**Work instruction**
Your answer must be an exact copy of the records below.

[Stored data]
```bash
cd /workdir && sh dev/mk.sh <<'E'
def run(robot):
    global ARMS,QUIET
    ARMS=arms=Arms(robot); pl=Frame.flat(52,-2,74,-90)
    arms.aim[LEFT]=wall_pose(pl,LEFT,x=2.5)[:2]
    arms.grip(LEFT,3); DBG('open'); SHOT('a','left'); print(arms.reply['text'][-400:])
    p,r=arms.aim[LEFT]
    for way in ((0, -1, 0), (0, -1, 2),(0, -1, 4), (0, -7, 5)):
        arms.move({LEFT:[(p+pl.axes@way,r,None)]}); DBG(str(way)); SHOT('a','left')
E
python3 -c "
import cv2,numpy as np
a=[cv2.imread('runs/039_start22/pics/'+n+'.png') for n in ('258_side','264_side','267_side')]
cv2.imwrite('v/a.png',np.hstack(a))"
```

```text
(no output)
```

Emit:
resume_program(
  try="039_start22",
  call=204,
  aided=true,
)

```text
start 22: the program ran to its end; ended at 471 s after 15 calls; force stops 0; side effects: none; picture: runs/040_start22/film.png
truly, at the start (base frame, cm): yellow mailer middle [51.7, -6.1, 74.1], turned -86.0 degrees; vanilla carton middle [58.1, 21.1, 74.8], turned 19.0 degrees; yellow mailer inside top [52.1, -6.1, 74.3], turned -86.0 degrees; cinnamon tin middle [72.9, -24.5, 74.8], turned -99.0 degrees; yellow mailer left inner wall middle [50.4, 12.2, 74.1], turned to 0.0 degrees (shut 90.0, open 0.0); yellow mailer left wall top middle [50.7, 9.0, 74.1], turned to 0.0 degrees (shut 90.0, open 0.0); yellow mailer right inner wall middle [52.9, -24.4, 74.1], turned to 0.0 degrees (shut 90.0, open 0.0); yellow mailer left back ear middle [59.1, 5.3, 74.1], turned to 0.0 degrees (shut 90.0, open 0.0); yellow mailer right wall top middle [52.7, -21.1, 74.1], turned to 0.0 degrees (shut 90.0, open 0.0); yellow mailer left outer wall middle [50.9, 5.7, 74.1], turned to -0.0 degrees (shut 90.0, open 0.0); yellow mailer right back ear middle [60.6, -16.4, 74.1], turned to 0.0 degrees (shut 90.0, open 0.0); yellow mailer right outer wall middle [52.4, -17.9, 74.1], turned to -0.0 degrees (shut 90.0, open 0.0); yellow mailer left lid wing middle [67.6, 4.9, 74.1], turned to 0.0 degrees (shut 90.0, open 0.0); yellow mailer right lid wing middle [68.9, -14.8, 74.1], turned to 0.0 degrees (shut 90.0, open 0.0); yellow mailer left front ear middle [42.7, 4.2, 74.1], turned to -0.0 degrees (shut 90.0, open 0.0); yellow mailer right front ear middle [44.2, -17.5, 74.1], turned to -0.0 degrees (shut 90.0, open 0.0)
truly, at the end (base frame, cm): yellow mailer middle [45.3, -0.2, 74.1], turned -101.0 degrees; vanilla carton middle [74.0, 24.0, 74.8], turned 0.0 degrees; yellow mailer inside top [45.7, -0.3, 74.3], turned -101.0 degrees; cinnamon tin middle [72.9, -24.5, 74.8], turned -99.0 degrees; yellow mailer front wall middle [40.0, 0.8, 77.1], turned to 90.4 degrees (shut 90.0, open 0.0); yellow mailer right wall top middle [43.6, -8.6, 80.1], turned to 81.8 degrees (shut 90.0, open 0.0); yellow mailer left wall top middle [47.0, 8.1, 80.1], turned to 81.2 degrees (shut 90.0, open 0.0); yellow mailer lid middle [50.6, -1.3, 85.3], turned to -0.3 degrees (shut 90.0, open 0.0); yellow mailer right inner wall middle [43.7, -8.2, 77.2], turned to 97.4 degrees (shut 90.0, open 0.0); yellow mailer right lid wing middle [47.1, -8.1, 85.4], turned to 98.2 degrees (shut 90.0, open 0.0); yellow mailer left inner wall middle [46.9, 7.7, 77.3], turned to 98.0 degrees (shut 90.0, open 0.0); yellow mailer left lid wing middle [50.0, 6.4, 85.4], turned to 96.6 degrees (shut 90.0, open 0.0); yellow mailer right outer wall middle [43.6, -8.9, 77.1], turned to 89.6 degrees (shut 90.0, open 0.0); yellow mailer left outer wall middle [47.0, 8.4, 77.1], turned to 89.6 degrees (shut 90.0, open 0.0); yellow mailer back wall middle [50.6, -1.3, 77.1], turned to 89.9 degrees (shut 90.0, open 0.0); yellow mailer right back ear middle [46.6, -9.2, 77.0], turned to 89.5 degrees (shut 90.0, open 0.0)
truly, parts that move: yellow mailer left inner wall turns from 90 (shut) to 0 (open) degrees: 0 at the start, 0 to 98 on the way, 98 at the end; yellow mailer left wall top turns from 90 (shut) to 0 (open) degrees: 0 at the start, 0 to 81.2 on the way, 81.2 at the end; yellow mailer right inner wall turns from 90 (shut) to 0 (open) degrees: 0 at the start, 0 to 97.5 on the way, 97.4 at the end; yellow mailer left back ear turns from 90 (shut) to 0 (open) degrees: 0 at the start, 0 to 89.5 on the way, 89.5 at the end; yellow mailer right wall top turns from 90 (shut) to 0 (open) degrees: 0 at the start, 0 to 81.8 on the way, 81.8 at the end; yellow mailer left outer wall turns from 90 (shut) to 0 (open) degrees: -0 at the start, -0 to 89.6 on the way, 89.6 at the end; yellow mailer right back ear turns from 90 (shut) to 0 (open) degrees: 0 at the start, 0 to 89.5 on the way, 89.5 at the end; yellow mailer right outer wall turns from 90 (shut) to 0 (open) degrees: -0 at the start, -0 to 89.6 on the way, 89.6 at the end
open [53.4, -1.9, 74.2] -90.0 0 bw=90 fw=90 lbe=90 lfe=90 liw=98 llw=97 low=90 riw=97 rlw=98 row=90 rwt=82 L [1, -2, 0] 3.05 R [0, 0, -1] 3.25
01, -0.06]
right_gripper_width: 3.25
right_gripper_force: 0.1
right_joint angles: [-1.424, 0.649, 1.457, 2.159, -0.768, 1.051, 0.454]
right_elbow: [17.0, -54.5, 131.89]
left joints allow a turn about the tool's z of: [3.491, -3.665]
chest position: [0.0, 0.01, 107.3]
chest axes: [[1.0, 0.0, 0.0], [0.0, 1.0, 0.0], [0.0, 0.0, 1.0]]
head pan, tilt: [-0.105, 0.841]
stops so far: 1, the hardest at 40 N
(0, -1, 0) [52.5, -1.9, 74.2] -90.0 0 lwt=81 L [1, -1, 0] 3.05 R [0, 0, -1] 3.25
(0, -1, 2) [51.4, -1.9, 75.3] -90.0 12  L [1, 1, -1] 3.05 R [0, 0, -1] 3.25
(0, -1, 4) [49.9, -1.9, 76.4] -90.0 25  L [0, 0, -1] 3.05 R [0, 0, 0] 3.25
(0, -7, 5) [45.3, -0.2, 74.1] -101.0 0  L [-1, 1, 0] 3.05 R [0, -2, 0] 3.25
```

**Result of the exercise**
```bash
cd /workdir && sh dev/mk.sh <<'E'
def run(robot):
    global ARMS,QUIET
    ARMS=arms=Arms(robot); pl=Frame.flat(52,-2,74,-90)
    arms.aim[LEFT]=wall_pose(pl,LEFT,x=2.5)[:2]
    arms.grip(LEFT,3); DBG('open'); SHOT('a','left'); print(arms.reply['text'][-400:])
    p,r=arms.aim[LEFT]
    for way in ((0, -1, 0), (0, -1, 2),(0, -1, 4), (0, -7, 5)):
        arms.move({LEFT:[(p+pl.axes@way,r,None)]}); DBG(str(way)); SHOT('a','left')
E
python3 -c "
import cv2,numpy as np
a=[cv2.imread('runs/039_start22/pics/'+n+'.png') for n in ('258_side','264_side','267_side')]
cv2.imwrite('v/a.png',np.hstack(a))"
```

```text
(no output)
```

Emit:
resume_program(
  try="039_start22",
  call=204,
  aided=true,
)

```text
start 22: the program ran to its end; ended at 471 s after 15 calls; force stops 0; side effects: none; picture: runs/040_start22/film.png
truly, at the start (base frame, cm): yellow mailer middle [51.7, -6.1, 74.1], turned -86.0 degrees; vanilla carton middle [58.1, 21.1, 74.8], turned 19.0 degrees; yellow mailer inside top [52.1, -6.1, 74.3], turned -86.0 degrees; cinnamon tin middle [72.9, -24.5, 74.8], turned -99.0 degrees; yellow mailer left inner wall middle [50.4, 12.2, 74.1], turned to 0.0 degrees (shut 90.0, open 0.0); yellow mailer left wall top middle [50.7, 9.0, 74.1], turned to 0.0 degrees (shut 90.0, open 0.0); yellow mailer right inner wall middle [52.9, -24.4, 74.1], turned to 0.0 degrees (shut 90.0, open 0.0); yellow mailer left back ear middle [59.1, 5.3, 74.1], turned to 0.0 degrees (shut 90.0, open 0.0); yellow mailer right wall top middle [52.7, -21.1, 74.1], turned to 0.0 degrees (shut 90.0, open 0.0); yellow mailer left outer wall middle [50.9, 5.7, 74.1], turned to -0.0 degrees (shut 90.0, open 0.0); yellow mailer right back ear middle [60.6, -16.4, 74.1], turned to 0.0 degrees (shut 90.0, open 0.0); yellow mailer right outer wall middle [52.4, -17.9, 74.1], turned to -0.0 degrees (shut 90.0, open 0.0); yellow mailer left lid wing middle [67.6, 4.9, 74.1], turned to 0.0 degrees (shut 90.0, open 0.0); yellow mailer right lid wing middle [68.9, -14.8, 74.1], turned to 0.0 degrees (shut 90.0, open 0.0); yellow mailer left front ear middle [42.7, 4.2, 74.1], turned to -0.0 degrees (shut 90.0, open 0.0); yellow mailer right front ear middle [44.2, -17.5, 74.1], turned to -0.0 degrees (shut 90.0, open 0.0)
truly, at the end (base frame, cm): yellow mailer middle [45.3, -0.2, 74.1], turned -101.0 degrees; vanilla carton middle [74.0, 24.0, 74.8], turned 0.0 degrees; yellow mailer inside top [45.7, -0.3, 74.3], turned -101.0 degrees; cinnamon tin middle [72.9, -24.5, 74.8], turned -99.0 degrees; yellow mailer front wall middle [40.0, 0.8, 77.1], turned to 90.4 degrees (shut 90.0, open 0.0); yellow mailer right wall top middle [43.6, -8.6, 80.1], turned to 81.8 degrees (shut 90.0, open 0.0); yellow mailer left wall top middle [47.0, 8.1, 80.1], turned to 81.2 degrees (shut 90.0, open 0.0); yellow mailer lid middle [50.6, -1.3, 85.3], turned to -0.3 degrees (shut 90.0, open 0.0); yellow mailer right inner wall middle [43.7, -8.2, 77.2], turned to 97.4 degrees (shut 90.0, open 0.0); yellow mailer right lid wing middle [47.1, -8.1, 85.4], turned to 98.2 degrees (shut 90.0, open 0.0); yellow mailer left inner wall middle [46.9, 7.7, 77.3], turned to 98.0 degrees (shut 90.0, open 0.0); yellow mailer left lid wing middle [50.0, 6.4, 85.4], turned to 96.6 degrees (shut 90.0, open 0.0); yellow mailer right outer wall middle [43.6, -8.9, 77.1], turned to 89.6 degrees (shut 90.0, open 0.0); yellow mailer left outer wall middle [47.0, 8.4, 77.1], turned to 89.6 degrees (shut 90.0, open 0.0); yellow mailer back wall middle [50.6, -1.3, 77.1], turned to 89.9 degrees (shut 90.0, open 0.0); yellow mailer right back ear middle [46.6, -9.2, 77.0], turned to 89.5 degrees (shut 90.0, open 0.0)
truly, parts that move: yellow mailer left inner wall turns from 90 (shut) to 0 (open) degrees: 0 at the start, 0 to 98 on the way, 98 at the end; yellow mailer left wall top turns from 90 (shut) to 0 (open) degrees: 0 at the start, 0 to 81.2 on the way, 81.2 at the end; yellow mailer right inner wall turns from 90 (shut) to 0 (open) degrees: 0 at the start, 0 to 97.5 on the way, 97.4 at the end; yellow mailer left back ear turns from 90 (shut) to 0 (open) degrees: 0 at the start, 0 to 89.5 on the way, 89.5 at the end; yellow mailer right wall top turns from 90 (shut) to 0 (open) degrees: 0 at the start, 0 to 81.8 on the way, 81.8 at the end; yellow mailer left outer wall turns from 90 (shut) to 0 (open) degrees: -0 at the start, -0 to 89.6 on the way, 89.6 at the end; yellow mailer right back ear turns from 90 (shut) to 0 (open) degrees: 0 at the start, 0 to 89.5 on the way, 89.5 at the end; yellow mailer right outer wall turns from 90 (shut) to 0 (open) degrees: -0 at the start, -0 to 89.6 on the way, 89.6 at the end
open [53.4, -1.9, 74.2] -90.0 0 bw=90 fw=90 lbe=90 lfe=90 liw=98 llw=97 low=90 riw=97 rlw=98 row=90 rwt=82 L [1, -2, 0] 3.05 R [0, 0, -1] 3.25
01, -0.06]
right_gripper_width: 3.25
right_gripper_force: 0.1
right_joint angles: [-1.424, 0.649, 1.457, 2.159, -0.768, 1.051, 0.454]
right_elbow: [17.0, -54.5, 131.89]
left joints allow a turn about the tool's z of: [3.491, -3.665]
chest position: [0.0, 0.01, 107.3]
chest axes: [[1.0, 0.0, 0.0], [0.0, 1.0, 0.0], [0.0, 0.0, 1.0]]
head pan, tilt: [-0.105, 0.841]
stops so far: 1, the hardest at 40 N
(0, -1, 0) [52.5, -1.9, 74.2] -90.0 0 lwt=81 L [1, -1, 0] 3.05 R [0, 0, -1] 3.25
(0, -1, 2) [51.4, -1.9, 75.3] -90.0 12  L [1, 1, -1] 3.05 R [0, 0, -1] 3.25
(0, -1, 4) [49.9, -1.9, 76.4] -90.0 25  L [0, 0, -1] 3.05 R [0, 0, 0] 3.25
(0, -7, 5) [45.3, -0.2, 74.1] -101.0 0  L [-1, 1, 0] 3.05 R [0, -2, 0] 3.25
```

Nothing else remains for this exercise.